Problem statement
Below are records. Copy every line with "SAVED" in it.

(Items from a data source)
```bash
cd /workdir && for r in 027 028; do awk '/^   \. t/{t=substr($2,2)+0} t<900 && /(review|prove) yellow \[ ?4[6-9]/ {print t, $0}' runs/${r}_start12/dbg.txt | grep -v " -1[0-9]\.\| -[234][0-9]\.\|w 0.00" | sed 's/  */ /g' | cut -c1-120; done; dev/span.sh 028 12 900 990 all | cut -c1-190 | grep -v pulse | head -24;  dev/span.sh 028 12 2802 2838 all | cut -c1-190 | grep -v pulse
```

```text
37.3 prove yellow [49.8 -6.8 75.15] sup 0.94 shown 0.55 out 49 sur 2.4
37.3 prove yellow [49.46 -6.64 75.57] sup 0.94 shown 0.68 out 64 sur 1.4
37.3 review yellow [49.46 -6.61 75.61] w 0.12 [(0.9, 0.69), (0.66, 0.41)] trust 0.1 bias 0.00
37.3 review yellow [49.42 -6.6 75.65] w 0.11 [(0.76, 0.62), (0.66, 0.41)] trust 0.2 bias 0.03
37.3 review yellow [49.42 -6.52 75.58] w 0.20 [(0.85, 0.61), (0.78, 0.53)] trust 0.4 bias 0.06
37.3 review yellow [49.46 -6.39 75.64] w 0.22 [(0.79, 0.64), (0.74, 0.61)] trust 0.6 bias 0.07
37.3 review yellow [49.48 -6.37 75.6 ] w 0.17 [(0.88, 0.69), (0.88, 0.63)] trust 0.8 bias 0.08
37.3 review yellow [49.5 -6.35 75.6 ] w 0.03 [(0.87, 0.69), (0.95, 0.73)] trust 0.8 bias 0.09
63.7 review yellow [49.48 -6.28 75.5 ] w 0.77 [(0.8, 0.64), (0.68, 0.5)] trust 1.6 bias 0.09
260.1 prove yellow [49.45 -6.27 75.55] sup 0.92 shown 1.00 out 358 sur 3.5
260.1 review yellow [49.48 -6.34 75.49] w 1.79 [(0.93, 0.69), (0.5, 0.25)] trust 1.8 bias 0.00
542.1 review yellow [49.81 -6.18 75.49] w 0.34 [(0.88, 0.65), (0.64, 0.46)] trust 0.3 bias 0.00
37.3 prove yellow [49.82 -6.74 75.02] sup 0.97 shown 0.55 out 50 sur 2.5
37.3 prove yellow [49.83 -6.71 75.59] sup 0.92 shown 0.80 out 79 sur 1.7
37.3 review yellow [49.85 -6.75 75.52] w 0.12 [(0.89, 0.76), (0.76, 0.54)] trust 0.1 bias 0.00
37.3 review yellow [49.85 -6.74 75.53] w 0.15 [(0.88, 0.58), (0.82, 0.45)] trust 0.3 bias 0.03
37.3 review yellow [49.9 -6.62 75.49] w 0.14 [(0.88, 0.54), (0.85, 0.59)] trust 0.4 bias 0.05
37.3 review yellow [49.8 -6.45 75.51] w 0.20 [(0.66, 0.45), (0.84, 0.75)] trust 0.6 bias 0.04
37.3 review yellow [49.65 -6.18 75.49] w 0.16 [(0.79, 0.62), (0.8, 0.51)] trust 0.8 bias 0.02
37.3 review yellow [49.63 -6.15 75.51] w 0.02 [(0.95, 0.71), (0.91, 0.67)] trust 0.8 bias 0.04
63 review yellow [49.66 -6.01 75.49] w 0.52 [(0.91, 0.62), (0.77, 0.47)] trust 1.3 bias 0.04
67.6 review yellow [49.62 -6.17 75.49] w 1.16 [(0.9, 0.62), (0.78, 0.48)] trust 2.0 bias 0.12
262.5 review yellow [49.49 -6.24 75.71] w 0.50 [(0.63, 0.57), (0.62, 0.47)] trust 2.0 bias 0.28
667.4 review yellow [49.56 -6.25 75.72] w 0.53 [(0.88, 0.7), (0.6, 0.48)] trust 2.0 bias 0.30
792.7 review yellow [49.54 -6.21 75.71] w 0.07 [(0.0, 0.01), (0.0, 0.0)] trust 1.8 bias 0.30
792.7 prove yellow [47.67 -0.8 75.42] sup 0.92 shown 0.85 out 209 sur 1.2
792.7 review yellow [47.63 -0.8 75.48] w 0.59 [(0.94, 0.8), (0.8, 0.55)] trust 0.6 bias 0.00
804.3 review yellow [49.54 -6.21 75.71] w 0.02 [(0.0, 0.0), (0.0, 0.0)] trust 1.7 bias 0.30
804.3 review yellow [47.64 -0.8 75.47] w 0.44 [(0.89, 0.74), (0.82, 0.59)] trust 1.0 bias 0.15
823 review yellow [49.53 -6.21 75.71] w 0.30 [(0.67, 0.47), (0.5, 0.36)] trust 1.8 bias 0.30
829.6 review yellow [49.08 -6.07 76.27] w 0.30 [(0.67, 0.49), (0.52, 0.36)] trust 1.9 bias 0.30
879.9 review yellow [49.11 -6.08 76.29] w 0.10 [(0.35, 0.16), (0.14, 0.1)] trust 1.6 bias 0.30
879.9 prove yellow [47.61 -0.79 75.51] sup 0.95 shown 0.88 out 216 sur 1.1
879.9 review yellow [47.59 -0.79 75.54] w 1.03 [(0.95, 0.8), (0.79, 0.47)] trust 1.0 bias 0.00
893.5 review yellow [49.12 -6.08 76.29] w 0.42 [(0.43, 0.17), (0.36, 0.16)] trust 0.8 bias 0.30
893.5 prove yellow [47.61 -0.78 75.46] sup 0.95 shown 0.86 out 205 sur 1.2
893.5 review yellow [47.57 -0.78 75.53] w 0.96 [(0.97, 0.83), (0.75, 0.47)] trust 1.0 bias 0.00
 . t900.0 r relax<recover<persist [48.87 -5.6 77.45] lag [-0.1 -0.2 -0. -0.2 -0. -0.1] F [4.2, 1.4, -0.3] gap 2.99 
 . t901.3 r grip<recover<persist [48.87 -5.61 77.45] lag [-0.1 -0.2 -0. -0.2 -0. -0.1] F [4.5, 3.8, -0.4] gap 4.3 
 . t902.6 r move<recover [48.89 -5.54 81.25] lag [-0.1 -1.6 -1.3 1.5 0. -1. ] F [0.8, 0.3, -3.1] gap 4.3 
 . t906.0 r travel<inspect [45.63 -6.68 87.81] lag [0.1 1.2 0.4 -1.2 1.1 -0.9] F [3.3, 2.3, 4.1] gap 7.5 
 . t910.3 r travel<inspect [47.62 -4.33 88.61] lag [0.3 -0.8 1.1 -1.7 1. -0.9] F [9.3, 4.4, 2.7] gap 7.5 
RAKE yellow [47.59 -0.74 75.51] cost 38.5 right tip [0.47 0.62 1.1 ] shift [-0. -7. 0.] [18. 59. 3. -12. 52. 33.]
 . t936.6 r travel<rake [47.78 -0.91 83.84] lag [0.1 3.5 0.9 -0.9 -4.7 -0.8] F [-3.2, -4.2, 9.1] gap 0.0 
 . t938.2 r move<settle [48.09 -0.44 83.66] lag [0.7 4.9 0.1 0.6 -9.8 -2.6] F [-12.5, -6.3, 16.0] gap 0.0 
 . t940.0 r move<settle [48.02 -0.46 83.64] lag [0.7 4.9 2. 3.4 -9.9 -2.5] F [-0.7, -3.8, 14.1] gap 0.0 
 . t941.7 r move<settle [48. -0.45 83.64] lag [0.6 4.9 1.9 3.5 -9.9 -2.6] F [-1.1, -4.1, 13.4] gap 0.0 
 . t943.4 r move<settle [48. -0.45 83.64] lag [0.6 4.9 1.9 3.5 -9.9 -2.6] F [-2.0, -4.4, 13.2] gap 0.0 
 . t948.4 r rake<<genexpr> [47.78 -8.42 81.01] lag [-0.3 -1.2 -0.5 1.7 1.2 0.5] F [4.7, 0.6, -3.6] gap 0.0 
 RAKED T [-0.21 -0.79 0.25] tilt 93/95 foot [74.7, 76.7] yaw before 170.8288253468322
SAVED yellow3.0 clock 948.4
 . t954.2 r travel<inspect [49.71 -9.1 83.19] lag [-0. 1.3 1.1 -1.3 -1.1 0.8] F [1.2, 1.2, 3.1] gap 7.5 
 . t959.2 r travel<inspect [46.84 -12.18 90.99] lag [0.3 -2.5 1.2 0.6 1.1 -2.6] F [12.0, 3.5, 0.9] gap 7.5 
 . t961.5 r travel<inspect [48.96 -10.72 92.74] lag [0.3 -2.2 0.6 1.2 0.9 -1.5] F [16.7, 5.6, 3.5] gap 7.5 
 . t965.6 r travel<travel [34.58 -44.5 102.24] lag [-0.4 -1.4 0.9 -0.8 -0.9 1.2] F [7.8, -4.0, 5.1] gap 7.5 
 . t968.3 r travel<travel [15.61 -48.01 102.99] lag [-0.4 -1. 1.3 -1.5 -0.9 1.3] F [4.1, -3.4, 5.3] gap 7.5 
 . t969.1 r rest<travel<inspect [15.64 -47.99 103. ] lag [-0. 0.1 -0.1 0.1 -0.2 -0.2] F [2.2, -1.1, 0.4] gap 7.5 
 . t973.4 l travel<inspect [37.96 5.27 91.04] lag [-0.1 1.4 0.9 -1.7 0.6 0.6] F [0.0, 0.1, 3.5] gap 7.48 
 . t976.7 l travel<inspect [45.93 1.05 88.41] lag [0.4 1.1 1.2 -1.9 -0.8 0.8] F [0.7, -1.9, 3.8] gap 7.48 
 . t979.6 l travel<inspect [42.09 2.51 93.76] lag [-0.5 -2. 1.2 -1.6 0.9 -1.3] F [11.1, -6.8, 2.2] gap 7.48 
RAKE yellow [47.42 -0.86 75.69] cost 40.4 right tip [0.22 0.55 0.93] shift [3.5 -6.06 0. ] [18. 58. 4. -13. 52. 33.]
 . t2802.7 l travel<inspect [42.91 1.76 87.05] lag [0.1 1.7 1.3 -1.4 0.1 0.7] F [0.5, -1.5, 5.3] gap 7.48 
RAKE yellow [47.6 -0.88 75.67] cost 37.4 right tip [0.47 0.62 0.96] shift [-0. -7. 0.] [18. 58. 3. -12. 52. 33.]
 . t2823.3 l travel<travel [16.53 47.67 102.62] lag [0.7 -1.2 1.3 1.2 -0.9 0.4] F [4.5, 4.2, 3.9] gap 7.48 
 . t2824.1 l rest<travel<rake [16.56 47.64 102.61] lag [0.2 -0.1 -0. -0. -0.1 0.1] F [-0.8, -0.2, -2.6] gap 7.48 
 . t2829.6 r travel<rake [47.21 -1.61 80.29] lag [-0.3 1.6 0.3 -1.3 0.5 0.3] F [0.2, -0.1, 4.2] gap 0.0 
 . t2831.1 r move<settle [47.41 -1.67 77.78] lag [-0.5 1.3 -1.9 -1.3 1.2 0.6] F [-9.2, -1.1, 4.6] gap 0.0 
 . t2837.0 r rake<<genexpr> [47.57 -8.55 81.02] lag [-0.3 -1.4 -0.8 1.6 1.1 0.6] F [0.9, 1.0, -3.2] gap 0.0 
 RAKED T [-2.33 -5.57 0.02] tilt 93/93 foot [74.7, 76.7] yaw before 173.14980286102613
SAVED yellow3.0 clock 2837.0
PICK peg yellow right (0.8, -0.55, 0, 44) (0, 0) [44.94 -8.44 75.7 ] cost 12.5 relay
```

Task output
SAVED yellow3.0 clock 948.4
SAVED yellow3.0 clock 2837.0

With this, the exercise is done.